Selenskyj schrieb auf Telegram, mehr als 1400 Zivilisten seien nach ukrainischen Statistiken in und um Butscha um Leben gekommen, darunter 37 Kinder. Mehr als 175 Leichen seien in Massengräbern oder mutmaßlichen Folterkammern aufgefunden worden.
An der Zeremonie in Butscha am Freitag nahmen auch die Präsidentin der Republik Moldau, Maia Sandu, sowie die Regierungschefs Kroatiens, der Slowakei und Sloweniens teil. Selenskyj verlieh Orden an Soldaten, Polizisten, Ärztinnen und Lehrerinnen sowie Mitarbeiter der Rettungsdienste. Auch Angehörige von zwei Soldaten, die bei der Verteidigung der Region Kiew ums Leben kamen, wurden gewürdigt.
„Ihr Menschen der Ukraine habt die größte unmenschliche Macht unserer Zeit aufgehalten“, sagte Selenskyj. „Ihr habt die Macht aufgehalten, die keinen Respekt hat und alles zerstören will, das dem menschlichen Leben Sinn verleiht.“
Generalstaatsanwalt Andrij Kostin schrieb am Freitag auf Telegram, dass viele der getöteten Zivilisten auch gefoltert worden seien. Fast 100 russische Soldaten würden verdächtigt, Kriegsverbrechen begangen zu haben. Gegen 35 sei bereits Anklage erhoben worden. Zwei russische Soldaten wurden in der Ukraine bereits wegen Freiheitsberaubung und Plünderung zu zwölf Jahren Haft verurteilt.
„Ich bin überzeugt, dass all diese Verbrechen kein Zufall sind. Sie sind Teil von Russlands Strategie, die auf die Zerstörung der Ukraine als Staat und der Ukrainer als Nation abzielt“, schrieb Kostin. Der UN-Menschenrechtskommissar Volker Türk sagte in Genf, dass sein Büro den Tod von mehr als 8400 Zivilisten in der Ukraine seit dem Beginn des Kriegs bestätigen könne. Die tatsächliche Zahl dürfte aber weit höher liegen.
Bundeskanzler Scholz (SPD) erklärte auf Twitter, die Gräueltaten hätten gezeigt, was Putins Krieg bedeute. „Auch mir haben sich die Bilder eingebrannt.“ Diese Verbrechen dürften nicht straflos bleiben. „Dafür stehen wir geeint hinter der Ukraine. Russland wird nicht siegen!“ EU-Kommissionschefin Ursula von der Leyen sagte, russische Soldaten hätten geplündert, gefoltert, vergewaltigt und ermordet.

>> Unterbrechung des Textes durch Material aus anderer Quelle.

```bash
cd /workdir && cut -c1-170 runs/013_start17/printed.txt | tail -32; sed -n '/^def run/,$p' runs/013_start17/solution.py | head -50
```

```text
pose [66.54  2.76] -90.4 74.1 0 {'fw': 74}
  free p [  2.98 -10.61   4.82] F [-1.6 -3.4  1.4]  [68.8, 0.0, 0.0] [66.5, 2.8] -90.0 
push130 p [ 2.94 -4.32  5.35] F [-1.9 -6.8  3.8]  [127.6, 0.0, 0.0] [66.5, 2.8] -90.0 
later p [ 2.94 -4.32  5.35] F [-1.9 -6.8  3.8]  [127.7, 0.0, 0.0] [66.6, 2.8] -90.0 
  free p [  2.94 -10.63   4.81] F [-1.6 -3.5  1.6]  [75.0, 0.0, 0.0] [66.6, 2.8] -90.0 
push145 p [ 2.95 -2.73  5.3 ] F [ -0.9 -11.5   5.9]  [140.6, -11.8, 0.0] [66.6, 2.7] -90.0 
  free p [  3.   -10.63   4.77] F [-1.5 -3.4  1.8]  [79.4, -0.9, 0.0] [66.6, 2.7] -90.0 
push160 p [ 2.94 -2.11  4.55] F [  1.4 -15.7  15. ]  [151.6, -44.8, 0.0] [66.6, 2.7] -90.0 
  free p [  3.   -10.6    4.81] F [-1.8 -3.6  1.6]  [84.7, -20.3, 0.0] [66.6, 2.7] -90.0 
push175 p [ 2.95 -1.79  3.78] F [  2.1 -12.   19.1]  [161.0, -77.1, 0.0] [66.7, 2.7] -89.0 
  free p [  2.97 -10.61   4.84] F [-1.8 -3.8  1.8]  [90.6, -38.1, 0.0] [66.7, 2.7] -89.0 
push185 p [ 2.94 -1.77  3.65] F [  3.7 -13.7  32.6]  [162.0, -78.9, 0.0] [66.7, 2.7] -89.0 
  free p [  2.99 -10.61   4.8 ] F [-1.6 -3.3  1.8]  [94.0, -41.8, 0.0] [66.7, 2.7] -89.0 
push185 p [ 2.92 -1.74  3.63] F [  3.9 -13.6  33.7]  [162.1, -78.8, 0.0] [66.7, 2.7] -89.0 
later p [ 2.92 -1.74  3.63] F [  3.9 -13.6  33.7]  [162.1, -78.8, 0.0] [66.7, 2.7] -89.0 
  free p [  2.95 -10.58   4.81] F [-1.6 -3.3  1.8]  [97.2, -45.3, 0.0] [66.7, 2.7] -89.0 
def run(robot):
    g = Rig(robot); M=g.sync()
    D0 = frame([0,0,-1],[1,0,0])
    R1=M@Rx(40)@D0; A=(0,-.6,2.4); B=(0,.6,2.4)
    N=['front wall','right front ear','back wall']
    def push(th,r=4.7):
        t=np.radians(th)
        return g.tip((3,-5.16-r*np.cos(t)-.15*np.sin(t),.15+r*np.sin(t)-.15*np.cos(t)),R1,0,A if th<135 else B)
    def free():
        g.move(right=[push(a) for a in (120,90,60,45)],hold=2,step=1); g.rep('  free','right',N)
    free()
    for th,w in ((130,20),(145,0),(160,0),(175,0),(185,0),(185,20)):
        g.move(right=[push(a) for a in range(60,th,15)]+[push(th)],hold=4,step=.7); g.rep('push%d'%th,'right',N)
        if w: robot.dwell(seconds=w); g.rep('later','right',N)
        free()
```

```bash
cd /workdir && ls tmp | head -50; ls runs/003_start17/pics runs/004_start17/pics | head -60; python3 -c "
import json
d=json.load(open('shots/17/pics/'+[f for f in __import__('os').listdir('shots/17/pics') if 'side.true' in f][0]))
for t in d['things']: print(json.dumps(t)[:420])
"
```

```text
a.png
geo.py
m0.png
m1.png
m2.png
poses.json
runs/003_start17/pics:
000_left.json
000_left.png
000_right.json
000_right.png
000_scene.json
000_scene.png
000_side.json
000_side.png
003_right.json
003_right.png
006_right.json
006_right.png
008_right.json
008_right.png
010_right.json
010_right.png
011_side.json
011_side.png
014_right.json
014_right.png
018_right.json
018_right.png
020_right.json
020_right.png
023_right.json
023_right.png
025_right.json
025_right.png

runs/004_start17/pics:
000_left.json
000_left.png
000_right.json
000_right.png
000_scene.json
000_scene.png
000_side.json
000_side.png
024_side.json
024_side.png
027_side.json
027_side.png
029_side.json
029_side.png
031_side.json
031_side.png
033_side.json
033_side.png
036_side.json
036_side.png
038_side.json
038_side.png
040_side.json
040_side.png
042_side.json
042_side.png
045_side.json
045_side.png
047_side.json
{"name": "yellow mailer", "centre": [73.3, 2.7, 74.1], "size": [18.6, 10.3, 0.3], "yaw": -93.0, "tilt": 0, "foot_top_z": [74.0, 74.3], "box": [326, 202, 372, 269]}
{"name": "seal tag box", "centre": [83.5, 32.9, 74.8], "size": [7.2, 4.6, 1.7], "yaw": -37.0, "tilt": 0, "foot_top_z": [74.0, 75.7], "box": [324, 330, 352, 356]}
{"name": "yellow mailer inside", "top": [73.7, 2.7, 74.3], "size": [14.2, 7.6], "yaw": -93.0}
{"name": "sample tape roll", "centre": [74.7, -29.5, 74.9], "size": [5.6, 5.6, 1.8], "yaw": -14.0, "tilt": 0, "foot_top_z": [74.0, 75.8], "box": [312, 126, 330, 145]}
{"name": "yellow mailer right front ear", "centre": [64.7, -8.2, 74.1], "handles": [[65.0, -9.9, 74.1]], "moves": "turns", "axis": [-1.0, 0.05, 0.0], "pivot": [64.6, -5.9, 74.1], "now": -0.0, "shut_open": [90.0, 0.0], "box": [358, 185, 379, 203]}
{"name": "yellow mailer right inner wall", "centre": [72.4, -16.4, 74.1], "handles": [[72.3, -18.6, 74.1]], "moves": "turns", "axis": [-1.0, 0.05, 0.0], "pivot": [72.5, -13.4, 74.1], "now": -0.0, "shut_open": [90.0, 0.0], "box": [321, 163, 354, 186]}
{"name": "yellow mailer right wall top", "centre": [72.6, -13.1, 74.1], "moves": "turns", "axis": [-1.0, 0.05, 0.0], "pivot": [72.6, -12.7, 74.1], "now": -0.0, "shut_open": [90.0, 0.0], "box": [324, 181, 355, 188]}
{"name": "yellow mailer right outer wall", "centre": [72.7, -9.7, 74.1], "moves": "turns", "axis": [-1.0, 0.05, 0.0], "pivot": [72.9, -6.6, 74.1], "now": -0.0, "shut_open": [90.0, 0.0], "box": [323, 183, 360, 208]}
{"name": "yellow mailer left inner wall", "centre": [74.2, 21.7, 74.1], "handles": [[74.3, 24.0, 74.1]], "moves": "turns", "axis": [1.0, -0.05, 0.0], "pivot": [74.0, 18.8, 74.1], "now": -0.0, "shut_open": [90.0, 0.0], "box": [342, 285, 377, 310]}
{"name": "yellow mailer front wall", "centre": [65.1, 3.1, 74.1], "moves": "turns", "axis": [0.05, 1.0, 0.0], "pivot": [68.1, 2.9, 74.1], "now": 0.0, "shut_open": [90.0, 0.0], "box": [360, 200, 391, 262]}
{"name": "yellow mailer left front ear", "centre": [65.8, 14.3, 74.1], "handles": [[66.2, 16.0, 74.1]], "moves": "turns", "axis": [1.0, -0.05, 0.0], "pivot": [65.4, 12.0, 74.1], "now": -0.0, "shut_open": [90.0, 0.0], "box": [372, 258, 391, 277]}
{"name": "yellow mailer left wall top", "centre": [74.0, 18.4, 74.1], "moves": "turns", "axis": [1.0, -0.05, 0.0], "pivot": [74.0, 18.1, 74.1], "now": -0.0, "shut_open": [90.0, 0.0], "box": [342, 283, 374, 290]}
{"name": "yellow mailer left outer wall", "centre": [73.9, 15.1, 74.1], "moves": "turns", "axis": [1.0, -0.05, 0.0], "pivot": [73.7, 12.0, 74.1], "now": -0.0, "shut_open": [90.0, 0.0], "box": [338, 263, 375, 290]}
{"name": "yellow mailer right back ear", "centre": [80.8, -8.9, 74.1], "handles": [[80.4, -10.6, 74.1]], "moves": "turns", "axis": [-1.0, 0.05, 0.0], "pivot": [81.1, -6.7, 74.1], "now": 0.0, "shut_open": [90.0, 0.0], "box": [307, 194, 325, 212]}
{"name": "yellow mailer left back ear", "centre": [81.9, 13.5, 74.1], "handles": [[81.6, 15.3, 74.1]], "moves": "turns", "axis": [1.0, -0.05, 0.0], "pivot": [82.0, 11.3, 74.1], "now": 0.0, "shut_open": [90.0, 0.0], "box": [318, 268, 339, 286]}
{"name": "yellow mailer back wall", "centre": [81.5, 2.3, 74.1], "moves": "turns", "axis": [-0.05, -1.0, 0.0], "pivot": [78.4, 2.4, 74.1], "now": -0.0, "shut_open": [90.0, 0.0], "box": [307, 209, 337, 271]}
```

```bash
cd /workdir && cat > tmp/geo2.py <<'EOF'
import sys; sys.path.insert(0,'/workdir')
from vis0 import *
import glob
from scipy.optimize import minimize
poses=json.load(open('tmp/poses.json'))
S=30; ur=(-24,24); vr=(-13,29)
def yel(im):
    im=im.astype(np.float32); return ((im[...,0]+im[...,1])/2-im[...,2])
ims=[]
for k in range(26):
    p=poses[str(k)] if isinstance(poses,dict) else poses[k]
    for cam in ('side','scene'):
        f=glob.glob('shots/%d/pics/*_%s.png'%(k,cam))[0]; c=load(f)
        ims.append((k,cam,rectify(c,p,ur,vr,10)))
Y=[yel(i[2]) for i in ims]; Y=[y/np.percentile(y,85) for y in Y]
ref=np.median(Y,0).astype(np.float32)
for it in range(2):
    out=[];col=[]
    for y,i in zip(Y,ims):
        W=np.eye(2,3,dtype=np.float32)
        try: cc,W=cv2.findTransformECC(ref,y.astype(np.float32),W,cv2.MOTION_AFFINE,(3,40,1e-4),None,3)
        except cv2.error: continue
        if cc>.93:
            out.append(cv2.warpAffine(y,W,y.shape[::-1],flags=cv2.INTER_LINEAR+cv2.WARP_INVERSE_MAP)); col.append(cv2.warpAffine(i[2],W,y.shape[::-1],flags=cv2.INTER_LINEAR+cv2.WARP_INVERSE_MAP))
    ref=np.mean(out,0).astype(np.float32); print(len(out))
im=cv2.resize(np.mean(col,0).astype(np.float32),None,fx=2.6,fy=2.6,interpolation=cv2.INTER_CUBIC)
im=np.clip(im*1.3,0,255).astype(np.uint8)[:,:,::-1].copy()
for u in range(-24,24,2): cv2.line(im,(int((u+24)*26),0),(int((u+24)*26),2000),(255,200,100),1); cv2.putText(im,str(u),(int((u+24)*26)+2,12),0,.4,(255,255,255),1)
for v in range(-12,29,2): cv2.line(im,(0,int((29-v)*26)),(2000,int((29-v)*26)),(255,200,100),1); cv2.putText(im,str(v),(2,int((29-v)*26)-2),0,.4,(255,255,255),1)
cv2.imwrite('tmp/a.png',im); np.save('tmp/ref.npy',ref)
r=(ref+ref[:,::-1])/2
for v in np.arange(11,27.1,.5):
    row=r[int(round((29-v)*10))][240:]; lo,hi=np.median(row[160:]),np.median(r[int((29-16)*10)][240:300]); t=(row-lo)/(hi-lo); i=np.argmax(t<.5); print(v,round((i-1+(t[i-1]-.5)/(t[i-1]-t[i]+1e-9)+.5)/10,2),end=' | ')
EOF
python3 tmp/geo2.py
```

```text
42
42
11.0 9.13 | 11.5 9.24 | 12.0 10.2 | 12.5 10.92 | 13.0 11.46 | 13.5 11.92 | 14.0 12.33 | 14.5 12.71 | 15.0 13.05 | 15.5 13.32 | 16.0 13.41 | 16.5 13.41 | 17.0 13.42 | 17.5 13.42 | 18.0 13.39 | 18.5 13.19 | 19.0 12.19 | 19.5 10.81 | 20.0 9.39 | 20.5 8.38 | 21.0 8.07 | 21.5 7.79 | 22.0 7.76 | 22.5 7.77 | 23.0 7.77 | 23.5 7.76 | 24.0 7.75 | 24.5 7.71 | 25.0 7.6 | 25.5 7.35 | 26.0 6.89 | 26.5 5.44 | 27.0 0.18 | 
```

Die kaltblütigen Hinrichtungen seien Teil eines größeren Plans, die Ukraine, ihre Unabhängigkeit und ihre Demokratie zu beseitigen.
Auch am Freitag meldete die Ukraine zwei Tote, einen in Donezk im Osten und einen weiteren in Cherson im Süden. 14 Zivilisten seien zudem verletzt worden, teilte Selenskyjs Büro mit. Zwei russische Raketen hätten unter anderem die Stadt Kramatorsk in der Region Donezk getroffen und acht Wohngebäude beschädigt. Neun russische Raketen hätten auch in Charkiw im Nordosten Gebäude, Straßen, Tankstellen und ein Gefängnis beschädigt. Bei weiteren Angriffen in der Region Charkiw habe Russland explodierende Drohnen eingesetzt.
Unter Artilleriebeschuss kam auch die Stadt Cherson im Süden. Russischer Beschuss traf auch die Stadt Saporischschja und ihre Vororte und löste mehrere Brände aus.